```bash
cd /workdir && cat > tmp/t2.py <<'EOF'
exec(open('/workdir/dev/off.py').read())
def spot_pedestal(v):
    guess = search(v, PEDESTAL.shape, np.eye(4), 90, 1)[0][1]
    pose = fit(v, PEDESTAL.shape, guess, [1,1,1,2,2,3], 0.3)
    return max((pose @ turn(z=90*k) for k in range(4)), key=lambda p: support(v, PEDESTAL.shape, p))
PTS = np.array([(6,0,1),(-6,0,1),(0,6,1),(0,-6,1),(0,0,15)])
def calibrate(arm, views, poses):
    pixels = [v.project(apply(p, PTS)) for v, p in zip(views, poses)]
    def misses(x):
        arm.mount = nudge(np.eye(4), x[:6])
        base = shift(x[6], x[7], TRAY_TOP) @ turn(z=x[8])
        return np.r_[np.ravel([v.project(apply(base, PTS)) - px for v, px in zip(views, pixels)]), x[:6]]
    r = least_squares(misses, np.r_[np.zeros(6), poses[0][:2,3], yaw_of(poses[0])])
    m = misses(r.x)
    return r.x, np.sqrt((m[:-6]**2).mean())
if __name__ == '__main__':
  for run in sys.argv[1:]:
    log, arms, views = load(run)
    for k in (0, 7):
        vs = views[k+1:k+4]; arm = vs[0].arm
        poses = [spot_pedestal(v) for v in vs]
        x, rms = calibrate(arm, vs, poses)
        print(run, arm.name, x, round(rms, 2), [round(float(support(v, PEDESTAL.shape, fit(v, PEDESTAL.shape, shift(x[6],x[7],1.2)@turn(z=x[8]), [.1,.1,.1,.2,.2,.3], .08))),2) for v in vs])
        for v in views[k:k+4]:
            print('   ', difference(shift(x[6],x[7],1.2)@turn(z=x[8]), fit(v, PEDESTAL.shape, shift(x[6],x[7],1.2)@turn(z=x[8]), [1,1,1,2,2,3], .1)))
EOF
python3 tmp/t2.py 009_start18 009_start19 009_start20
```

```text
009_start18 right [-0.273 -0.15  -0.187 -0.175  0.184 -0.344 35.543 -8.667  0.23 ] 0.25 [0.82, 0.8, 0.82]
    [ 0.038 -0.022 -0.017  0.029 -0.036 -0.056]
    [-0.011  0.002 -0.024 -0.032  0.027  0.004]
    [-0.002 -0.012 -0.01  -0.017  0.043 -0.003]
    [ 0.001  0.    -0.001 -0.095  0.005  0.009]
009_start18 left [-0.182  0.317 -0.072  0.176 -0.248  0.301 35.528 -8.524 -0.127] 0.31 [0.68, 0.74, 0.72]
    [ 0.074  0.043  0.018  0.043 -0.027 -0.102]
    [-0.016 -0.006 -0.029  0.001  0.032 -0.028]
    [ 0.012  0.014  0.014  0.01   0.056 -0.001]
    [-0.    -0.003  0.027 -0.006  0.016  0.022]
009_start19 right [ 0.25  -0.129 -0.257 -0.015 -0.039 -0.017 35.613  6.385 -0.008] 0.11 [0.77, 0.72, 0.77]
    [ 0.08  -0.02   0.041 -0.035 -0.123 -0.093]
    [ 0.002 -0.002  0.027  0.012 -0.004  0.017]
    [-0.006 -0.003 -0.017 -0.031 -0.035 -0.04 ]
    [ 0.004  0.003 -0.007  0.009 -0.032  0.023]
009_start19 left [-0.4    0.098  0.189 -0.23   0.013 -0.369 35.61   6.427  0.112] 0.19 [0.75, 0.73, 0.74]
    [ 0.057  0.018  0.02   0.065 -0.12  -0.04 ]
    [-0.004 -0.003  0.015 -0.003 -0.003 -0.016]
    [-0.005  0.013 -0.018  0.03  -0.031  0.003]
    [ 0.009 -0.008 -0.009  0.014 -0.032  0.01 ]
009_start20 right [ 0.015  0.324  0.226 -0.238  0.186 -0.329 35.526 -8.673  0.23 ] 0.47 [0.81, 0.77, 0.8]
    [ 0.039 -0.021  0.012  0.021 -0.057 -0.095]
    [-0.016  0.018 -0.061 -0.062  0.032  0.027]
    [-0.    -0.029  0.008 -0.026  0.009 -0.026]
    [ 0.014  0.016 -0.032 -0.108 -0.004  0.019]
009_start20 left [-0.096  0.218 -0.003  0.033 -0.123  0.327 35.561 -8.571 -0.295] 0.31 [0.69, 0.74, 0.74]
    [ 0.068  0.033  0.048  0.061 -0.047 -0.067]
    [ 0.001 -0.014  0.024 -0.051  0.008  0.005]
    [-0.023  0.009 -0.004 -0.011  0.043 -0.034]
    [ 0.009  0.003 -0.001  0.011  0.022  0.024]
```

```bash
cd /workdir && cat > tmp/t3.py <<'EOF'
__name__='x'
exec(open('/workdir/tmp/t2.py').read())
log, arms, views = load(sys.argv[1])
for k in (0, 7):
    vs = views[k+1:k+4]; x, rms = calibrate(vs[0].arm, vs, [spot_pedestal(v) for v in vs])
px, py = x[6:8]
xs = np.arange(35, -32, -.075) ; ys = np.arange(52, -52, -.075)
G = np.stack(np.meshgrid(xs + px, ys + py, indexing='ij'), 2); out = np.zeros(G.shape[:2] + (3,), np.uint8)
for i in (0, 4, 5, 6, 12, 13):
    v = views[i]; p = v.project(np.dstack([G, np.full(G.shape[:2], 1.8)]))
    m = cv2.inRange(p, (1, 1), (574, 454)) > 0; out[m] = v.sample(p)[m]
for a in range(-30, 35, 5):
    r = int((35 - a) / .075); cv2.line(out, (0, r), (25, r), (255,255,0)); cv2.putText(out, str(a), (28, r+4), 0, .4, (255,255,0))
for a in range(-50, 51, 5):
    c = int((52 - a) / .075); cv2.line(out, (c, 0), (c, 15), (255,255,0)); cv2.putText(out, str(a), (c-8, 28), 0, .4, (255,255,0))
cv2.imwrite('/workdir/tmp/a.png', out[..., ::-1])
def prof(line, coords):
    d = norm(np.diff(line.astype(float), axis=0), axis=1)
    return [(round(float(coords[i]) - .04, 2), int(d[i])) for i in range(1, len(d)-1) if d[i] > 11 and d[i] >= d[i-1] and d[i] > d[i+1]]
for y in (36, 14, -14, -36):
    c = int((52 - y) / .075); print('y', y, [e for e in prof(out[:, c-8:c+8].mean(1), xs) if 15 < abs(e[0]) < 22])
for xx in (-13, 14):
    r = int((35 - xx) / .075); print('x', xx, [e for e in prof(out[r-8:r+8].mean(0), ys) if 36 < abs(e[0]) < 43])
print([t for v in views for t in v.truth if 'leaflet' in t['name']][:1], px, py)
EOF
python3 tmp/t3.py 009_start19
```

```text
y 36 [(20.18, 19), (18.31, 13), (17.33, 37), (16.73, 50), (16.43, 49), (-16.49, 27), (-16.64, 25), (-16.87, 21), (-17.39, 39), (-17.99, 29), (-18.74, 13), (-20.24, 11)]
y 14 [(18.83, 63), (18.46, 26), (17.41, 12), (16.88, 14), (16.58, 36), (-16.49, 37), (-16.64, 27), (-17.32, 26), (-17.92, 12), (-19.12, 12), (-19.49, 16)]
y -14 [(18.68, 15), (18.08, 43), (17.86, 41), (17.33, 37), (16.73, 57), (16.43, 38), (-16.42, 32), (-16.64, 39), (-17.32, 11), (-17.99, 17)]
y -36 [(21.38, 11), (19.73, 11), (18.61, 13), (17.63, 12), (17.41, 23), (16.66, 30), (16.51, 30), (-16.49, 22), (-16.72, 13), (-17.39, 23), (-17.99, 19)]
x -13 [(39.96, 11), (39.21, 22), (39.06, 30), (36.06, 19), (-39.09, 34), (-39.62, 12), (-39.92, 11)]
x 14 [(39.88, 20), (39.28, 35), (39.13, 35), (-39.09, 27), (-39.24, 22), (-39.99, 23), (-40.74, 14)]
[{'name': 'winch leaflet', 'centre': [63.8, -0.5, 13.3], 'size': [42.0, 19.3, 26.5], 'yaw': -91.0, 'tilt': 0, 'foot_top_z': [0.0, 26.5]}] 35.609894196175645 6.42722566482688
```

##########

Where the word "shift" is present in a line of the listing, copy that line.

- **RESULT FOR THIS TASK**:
        base = shift(x[6], x[7], TRAY_TOP) @ turn(z=x[8])
        print(run, arm.name, x, round(rms, 2), [round(float(support(v, PEDESTAL.shape, fit(v, PEDESTAL.shape, shift(x[6],x[7],1.2)@turn(z=x[8]), [.1,.1,.1,.2,.2,.3], .08))),2) for v in vs])
            print('   ', difference(shift(x[6],x[7],1.2)@turn(z=x[8]), fit(v, PEDESTAL.shape, shift(x[6],x[7],1.2)@turn(z=x[8]), [1,1,1,2,2,3], .1)))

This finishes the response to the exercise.